Tuesday, 10 November 2015

Republican debate 2015: start time, schedule, and what to expect

Updated by Andrew Prokop


The next Republican presidential debate is on Tuesday, November 10, at 9 pm Eastern. It will take place in Milwaukee and be aired on the Fox Business Network. A free live
stream will be available to all on FoxBusiness.com.

This debate (the fourth for the GOP) will have the fewest candidates onstage yet. Fox set semi-arbitrary polling criteria for inclusion and decided to interpret them very strictly, even though some candidates would end up dropped.

The result is that there will only be eight candidates in the main event —Donald Trump, Ben Carson, Marco Rubio, Ted Cruz, Jeb Bush, Carly Fiorina, John Kasich, and Rand Paul. That's two fewer than last time, because Mike Huckabee and Chris Christie both failed to average 2.5 percent support in the four most recent national polls.

There will again be an earlier "undercard" debate with other candidates, and it will take place at 7 pm Eastern. There, Huckabee and Christie will be joined by Bobby Jindal and Rick Santorum. Two usual undercard participants, Lindsey Graham and George Pataki, missed the polling cut for this round, since they failed to get 1 percent in any one of those four recent polls.
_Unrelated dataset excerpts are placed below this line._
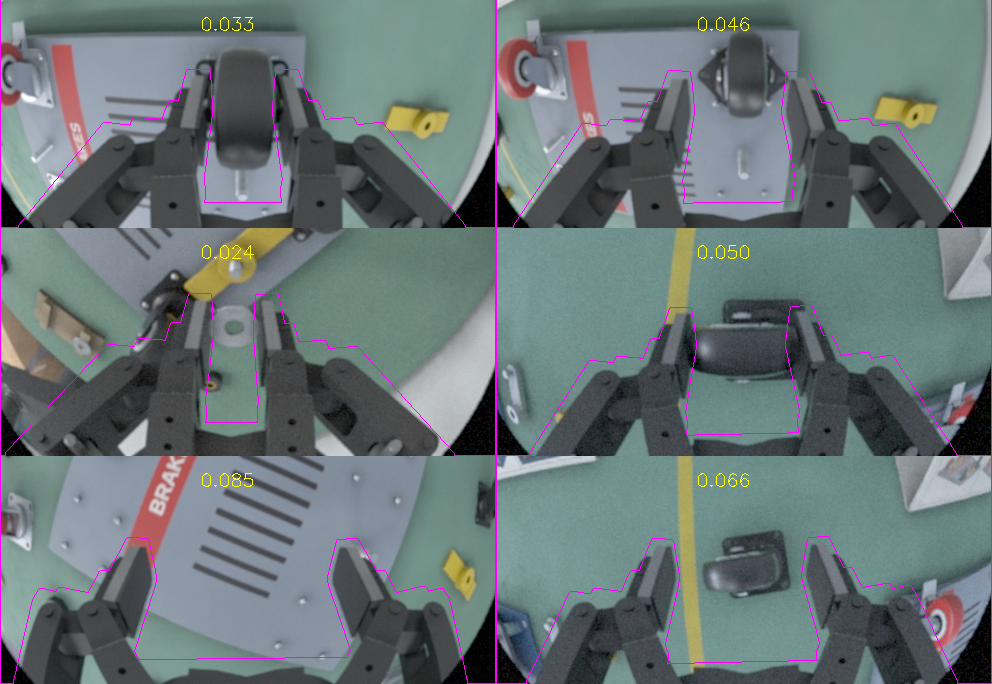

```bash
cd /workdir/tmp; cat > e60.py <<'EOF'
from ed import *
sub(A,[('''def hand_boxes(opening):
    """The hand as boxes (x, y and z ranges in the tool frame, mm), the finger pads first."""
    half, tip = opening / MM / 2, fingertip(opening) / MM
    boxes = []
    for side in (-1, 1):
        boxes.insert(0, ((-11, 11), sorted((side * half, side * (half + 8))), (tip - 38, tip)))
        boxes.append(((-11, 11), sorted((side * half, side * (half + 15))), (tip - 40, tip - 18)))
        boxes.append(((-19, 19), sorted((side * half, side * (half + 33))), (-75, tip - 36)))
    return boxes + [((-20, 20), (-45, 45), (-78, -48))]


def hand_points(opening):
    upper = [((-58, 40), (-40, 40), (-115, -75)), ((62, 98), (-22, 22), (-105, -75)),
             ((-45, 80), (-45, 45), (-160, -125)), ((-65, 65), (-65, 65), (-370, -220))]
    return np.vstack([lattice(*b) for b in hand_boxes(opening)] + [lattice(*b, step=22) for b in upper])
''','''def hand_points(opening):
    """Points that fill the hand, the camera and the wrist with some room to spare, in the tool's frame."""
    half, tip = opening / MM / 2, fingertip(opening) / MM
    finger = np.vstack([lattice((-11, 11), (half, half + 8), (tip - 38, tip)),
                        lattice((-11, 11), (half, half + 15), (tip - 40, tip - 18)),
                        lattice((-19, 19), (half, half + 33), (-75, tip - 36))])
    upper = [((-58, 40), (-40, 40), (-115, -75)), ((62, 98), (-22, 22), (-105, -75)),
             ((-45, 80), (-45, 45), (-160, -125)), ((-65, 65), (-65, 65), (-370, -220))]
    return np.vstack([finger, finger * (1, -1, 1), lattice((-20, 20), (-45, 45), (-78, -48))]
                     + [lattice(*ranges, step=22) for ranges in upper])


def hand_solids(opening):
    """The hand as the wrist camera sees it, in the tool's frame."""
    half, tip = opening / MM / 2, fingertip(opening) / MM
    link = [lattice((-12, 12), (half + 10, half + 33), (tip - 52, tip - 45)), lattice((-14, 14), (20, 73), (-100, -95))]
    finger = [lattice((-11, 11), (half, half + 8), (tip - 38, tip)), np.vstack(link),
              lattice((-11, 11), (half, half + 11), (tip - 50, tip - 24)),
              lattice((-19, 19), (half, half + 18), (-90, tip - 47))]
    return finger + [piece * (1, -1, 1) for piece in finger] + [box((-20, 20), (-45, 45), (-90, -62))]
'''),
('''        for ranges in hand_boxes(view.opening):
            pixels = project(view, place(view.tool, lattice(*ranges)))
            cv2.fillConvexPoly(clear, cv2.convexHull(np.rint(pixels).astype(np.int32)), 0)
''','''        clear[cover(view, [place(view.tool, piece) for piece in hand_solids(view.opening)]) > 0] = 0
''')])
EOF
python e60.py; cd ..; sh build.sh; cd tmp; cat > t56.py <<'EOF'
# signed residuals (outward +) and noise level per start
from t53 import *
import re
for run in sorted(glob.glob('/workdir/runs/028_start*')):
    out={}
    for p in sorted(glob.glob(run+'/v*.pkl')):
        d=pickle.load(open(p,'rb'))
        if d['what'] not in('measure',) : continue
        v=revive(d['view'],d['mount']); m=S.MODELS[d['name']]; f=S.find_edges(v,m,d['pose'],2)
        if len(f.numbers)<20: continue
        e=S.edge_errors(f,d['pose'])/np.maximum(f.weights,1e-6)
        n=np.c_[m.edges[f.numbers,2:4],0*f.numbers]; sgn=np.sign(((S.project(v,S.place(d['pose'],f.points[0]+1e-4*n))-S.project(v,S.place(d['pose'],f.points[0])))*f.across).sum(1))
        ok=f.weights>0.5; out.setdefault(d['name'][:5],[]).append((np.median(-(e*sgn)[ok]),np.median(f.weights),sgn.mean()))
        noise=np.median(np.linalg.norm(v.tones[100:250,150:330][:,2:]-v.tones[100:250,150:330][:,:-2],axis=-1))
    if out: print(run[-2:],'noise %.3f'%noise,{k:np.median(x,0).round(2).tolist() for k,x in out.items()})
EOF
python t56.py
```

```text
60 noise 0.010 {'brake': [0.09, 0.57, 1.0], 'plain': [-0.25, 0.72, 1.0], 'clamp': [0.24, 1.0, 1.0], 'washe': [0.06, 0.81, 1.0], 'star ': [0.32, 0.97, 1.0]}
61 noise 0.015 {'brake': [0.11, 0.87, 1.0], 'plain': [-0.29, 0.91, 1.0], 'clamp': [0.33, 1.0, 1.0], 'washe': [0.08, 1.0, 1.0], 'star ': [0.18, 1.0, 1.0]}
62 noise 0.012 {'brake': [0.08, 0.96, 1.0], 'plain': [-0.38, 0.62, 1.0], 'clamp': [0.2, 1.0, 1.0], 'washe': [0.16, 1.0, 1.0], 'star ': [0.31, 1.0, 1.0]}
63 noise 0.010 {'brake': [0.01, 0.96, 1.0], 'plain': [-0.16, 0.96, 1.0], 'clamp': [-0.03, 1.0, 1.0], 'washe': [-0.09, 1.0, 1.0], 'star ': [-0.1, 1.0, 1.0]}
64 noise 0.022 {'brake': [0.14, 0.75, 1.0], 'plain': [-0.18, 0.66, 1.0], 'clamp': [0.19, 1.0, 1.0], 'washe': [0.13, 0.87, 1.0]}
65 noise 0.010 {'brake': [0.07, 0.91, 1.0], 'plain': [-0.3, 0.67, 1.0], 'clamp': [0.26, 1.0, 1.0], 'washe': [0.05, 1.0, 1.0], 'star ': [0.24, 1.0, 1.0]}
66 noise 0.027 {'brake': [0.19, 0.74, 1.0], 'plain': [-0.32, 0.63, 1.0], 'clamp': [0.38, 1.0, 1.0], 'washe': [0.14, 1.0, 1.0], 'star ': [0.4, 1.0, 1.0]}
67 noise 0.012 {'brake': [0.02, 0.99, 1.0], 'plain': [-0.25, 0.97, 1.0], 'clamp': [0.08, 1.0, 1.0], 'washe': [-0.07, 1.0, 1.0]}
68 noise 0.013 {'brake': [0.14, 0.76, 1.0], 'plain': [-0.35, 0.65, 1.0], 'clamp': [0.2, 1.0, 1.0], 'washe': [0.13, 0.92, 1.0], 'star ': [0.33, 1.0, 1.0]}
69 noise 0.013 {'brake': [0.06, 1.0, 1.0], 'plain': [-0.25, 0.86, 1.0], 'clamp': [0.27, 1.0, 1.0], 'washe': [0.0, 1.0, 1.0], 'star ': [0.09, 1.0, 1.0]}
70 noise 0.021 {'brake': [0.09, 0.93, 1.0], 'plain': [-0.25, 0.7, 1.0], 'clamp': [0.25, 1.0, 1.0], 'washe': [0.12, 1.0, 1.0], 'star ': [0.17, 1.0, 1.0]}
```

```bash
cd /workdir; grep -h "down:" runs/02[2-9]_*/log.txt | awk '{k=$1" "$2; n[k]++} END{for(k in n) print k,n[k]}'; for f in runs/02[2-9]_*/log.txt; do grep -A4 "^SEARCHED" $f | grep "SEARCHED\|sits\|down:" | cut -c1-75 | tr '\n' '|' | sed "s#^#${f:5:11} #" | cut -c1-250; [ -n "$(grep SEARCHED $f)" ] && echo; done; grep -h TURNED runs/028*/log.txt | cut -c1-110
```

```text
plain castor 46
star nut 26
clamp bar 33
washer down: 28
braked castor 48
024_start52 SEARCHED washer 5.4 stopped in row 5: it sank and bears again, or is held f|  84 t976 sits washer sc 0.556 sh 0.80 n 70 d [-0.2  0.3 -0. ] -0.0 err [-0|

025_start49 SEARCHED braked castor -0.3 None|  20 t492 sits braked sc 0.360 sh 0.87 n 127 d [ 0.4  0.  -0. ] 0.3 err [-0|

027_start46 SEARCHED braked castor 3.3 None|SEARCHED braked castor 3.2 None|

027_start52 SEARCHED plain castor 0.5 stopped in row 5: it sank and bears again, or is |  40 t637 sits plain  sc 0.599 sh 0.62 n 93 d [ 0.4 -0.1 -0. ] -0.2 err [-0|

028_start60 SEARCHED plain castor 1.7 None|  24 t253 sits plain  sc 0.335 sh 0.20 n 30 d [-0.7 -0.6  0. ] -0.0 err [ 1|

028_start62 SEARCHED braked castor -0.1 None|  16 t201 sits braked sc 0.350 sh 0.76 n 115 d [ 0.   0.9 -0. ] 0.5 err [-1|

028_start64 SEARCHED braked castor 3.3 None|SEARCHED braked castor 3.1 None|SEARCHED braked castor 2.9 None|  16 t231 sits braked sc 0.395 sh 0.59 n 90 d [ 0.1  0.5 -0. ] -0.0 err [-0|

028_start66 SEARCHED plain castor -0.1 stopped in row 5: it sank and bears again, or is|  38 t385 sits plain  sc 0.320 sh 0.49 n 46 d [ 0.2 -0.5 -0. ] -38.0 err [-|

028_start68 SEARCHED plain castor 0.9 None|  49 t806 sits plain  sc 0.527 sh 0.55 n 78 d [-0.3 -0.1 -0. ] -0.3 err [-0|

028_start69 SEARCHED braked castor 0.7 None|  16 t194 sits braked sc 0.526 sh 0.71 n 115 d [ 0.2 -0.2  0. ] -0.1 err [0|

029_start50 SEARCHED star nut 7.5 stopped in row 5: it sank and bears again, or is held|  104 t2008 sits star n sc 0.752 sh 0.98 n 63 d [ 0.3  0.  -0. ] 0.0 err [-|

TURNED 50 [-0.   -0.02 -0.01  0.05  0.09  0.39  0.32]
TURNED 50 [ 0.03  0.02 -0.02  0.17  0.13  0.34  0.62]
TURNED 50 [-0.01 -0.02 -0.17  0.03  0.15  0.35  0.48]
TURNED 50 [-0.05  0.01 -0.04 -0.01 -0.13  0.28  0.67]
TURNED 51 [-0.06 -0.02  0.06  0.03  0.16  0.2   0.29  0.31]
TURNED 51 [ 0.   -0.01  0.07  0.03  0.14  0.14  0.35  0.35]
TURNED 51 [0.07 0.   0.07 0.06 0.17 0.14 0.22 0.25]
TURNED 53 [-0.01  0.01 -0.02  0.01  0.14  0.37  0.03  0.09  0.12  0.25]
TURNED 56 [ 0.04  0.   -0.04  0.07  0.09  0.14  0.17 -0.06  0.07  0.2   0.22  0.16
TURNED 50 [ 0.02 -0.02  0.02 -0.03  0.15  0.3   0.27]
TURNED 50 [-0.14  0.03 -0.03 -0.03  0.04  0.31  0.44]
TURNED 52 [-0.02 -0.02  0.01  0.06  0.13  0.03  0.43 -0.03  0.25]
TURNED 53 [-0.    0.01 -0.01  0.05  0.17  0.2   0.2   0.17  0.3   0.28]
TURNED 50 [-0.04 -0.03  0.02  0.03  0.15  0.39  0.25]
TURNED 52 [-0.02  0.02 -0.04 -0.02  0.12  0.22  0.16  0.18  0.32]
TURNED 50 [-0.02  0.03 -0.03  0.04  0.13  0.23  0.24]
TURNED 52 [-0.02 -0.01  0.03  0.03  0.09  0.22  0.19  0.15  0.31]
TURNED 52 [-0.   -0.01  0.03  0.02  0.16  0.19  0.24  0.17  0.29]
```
What to expect at the Fox Business Republican debate

In short, expect fireworks. Ben Carson has topped Donald Trump in some recent polls — and though Trump remains narrowly ahead in the averages, he's clearly feeling the heat, because he's been lashing out repeatedly at his rival in the press and on Twitter.

Carson, meanwhile, has been feeling some heat of his own, as media reporting has called attention to some apparent embellishments or factual misstatements about his background (and some just plain weird remarks, like his theory that the pyramids were constructed to store grain). Carson will have to try to explain these reports before a national audience — and, perhaps, deal with a head-on challenge from Trump.

As for the traditional politicians, since the third debate it's looked like Marco Rubio has been rising and Jeb Bush — Rubio's main rival for GOP establishment support — has been in decline. Bush's attempt to go after Rubio at the last debate was widely viewed as a disaster, so it will be interesting to see whether he gives it another shot, or instead decided to lie low and play it cool.

Even the undercard could actually be interesting this time, since the lineup has been shaken up. There's been some tentative chatter about a potential Chris Christie surge in New Hampshire — his numbers have improved somewhat there, and he's gotten a response from a newfound focus on drug addiction on the campaign trail. In the undercard, Christie no longer has to overshadow Trump — so if he comes off well in the smaller format, he could get some positive buzz just like Carly Florina did back in August.

But don't expect any fireworks from the moderators: Maria Bartiromo and Neil Cavuto (both of Fox Business), and Wall Street Journal editor-in-chief Gerard Baker. "My goal is to make myself invisible," Cavuto told Politico, responding to thecontroversy over the moderators' confrontational tone at the CNBC debate.